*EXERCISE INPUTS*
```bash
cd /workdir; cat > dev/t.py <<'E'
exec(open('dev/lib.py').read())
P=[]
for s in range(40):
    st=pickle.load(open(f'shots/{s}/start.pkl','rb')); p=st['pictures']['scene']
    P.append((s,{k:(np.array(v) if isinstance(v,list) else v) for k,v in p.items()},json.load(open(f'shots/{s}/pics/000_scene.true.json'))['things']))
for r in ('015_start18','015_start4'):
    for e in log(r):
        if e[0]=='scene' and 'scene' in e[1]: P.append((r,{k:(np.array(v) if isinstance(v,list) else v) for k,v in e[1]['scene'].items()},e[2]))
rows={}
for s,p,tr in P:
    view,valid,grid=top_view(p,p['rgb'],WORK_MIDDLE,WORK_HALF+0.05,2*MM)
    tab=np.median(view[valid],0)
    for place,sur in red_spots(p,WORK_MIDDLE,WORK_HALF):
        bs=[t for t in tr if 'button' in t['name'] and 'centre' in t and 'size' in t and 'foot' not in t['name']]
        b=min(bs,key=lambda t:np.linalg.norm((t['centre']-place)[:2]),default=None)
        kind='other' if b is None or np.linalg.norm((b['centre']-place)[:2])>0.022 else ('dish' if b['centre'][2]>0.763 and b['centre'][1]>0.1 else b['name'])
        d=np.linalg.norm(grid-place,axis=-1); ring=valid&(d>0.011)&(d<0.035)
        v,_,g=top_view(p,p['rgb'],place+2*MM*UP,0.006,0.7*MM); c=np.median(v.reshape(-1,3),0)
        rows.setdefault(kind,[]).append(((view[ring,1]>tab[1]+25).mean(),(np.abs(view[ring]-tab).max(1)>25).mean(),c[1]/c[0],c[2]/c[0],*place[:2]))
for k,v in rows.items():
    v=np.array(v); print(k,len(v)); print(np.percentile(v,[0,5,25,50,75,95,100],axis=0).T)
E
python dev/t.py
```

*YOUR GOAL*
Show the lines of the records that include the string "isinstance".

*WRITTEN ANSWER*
    P.append((s,{k:(np.array(v) if isinstance(v,list) else v) for k,v in p.items()},json.load(open(f'shots/{s}/pics/000_scene.true.json'))['things']))
        if e[0]=='scene' and 'scene' in e[1]: P.append((r,{k:(np.array(v) if isinstance(v,list) else v) for k,v in e[1]['scene'].items()},e[2]))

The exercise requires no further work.